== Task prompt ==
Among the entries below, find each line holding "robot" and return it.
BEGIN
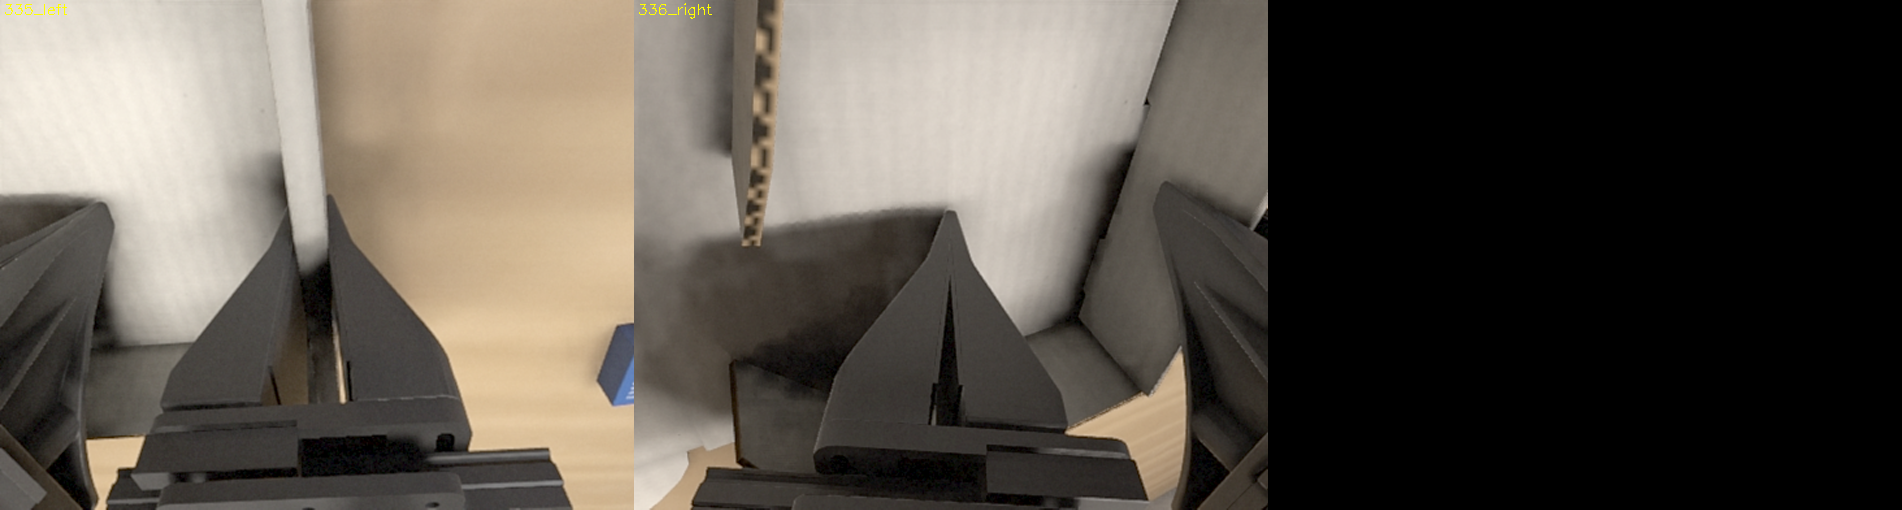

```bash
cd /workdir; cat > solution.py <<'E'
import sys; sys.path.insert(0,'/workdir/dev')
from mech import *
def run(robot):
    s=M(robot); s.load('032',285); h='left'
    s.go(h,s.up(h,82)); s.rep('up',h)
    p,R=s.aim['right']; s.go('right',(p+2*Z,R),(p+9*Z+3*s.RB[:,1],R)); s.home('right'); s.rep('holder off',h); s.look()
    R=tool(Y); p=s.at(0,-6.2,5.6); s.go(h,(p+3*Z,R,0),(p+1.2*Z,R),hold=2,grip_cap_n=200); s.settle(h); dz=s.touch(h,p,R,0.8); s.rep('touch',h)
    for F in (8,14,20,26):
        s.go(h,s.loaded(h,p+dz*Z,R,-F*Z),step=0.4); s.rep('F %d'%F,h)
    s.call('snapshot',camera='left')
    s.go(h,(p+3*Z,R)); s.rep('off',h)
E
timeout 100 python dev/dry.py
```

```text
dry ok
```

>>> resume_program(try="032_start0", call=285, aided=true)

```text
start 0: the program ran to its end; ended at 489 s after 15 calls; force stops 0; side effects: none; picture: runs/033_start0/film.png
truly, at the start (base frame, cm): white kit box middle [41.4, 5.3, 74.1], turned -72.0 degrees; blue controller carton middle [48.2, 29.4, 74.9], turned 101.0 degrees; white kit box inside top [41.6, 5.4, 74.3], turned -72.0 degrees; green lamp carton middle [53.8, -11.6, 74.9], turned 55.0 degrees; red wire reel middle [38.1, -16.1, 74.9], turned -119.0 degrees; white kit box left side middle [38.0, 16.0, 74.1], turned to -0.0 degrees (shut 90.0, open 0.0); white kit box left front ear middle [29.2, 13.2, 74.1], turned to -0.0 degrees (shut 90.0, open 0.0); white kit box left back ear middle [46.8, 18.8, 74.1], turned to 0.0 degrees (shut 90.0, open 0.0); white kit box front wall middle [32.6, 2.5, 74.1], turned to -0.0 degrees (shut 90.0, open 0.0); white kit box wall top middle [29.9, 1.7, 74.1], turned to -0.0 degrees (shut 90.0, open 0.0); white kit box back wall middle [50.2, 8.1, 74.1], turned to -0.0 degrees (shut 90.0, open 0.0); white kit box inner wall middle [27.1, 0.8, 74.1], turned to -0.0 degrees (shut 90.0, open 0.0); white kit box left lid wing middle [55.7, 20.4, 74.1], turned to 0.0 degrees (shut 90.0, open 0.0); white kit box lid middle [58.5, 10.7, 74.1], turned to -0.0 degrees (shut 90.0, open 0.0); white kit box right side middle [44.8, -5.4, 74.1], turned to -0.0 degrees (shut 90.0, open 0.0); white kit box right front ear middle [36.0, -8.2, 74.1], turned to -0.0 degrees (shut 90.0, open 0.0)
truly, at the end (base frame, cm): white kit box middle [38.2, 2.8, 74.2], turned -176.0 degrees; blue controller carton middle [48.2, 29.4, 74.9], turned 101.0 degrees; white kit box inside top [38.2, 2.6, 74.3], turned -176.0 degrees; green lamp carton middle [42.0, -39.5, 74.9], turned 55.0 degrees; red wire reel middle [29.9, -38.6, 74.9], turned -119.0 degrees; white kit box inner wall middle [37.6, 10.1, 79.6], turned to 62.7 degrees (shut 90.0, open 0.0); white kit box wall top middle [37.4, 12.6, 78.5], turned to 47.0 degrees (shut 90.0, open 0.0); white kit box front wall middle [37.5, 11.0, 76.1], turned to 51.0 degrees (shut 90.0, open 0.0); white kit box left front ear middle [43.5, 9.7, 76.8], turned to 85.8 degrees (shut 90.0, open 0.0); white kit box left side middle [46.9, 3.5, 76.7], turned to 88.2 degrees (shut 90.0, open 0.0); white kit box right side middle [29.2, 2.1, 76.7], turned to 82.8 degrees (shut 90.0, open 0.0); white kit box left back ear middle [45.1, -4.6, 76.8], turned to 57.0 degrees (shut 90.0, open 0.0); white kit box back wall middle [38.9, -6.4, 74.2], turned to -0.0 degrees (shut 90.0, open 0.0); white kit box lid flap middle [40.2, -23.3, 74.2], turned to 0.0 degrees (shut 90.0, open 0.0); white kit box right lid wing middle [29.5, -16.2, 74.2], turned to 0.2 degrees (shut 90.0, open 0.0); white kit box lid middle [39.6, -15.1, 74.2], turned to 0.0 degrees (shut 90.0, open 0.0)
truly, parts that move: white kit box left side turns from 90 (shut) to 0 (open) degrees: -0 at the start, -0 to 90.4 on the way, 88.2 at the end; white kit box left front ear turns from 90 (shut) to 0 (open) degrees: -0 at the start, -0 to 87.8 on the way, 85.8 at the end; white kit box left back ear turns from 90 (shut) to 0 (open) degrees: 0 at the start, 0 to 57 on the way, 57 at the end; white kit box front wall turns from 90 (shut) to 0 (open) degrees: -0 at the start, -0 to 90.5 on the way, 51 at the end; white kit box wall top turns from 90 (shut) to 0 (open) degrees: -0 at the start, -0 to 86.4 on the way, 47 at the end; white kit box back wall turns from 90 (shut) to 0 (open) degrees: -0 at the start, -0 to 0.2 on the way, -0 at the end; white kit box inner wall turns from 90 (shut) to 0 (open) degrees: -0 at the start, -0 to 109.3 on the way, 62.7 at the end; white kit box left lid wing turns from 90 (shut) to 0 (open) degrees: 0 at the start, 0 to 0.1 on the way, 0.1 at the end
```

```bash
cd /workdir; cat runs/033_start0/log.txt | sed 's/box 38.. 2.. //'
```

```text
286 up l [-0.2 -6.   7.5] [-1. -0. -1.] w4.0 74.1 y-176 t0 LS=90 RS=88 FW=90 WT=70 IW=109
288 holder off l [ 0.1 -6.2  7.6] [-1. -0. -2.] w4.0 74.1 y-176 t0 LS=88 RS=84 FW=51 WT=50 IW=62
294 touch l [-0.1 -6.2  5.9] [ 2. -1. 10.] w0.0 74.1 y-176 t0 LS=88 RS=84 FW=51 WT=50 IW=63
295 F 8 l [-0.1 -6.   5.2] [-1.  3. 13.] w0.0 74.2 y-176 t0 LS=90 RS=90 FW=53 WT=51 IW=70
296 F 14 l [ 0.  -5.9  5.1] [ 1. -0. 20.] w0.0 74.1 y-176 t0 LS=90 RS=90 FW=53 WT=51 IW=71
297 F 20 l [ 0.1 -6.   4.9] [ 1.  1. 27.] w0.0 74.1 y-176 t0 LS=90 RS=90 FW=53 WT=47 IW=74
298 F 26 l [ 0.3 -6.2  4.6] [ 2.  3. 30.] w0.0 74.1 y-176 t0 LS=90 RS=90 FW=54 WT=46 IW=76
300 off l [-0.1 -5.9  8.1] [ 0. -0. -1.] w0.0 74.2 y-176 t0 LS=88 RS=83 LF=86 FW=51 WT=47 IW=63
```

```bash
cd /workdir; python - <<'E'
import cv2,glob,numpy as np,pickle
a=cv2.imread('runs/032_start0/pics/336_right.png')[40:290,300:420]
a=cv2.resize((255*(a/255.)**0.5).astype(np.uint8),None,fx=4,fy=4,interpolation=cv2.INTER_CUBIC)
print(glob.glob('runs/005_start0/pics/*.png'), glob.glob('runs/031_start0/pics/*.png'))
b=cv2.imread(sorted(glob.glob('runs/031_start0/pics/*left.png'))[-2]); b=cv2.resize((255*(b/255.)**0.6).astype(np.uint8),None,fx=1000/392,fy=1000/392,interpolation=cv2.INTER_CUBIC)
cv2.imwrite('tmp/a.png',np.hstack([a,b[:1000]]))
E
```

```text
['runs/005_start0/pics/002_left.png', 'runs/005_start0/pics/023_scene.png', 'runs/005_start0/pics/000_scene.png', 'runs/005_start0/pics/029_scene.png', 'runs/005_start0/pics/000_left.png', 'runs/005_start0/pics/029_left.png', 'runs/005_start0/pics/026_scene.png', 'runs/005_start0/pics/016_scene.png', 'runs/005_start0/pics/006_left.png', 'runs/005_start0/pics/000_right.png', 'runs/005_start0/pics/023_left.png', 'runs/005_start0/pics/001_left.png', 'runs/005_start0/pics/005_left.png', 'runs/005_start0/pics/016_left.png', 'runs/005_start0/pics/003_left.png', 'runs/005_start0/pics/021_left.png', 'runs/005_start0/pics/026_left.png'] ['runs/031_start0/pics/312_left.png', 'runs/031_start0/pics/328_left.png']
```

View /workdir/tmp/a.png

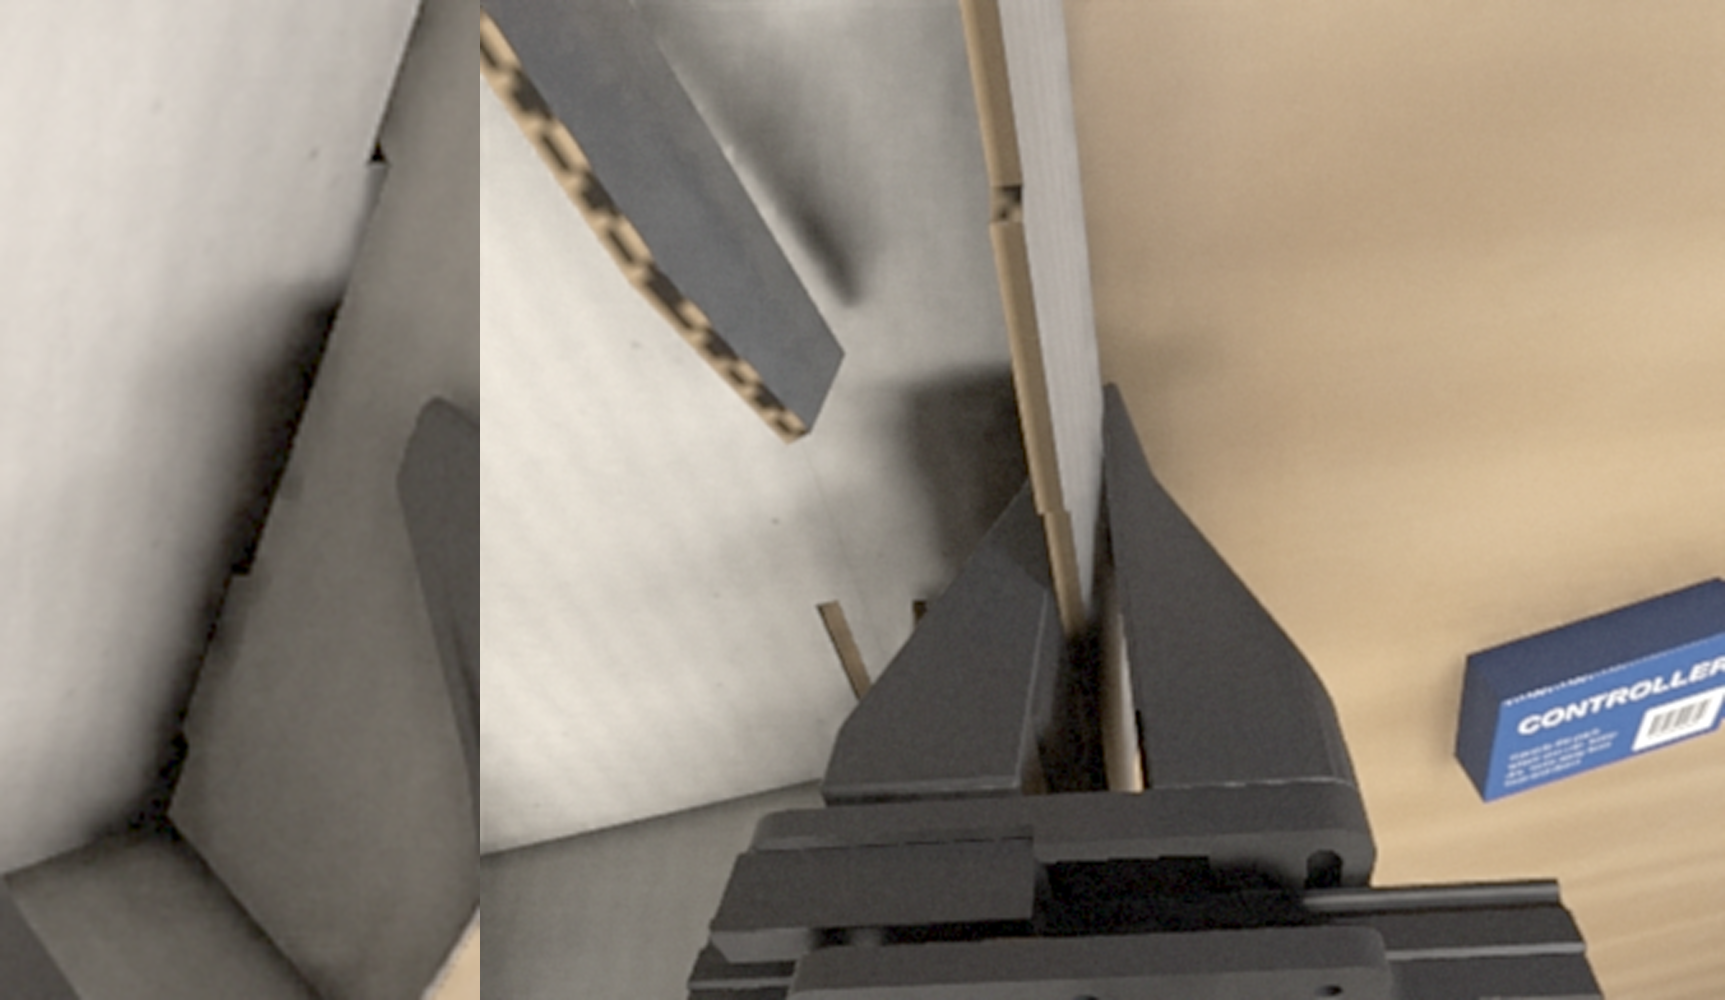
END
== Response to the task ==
def run(robot):
    s=M(robot); s.load('032',285); h='left'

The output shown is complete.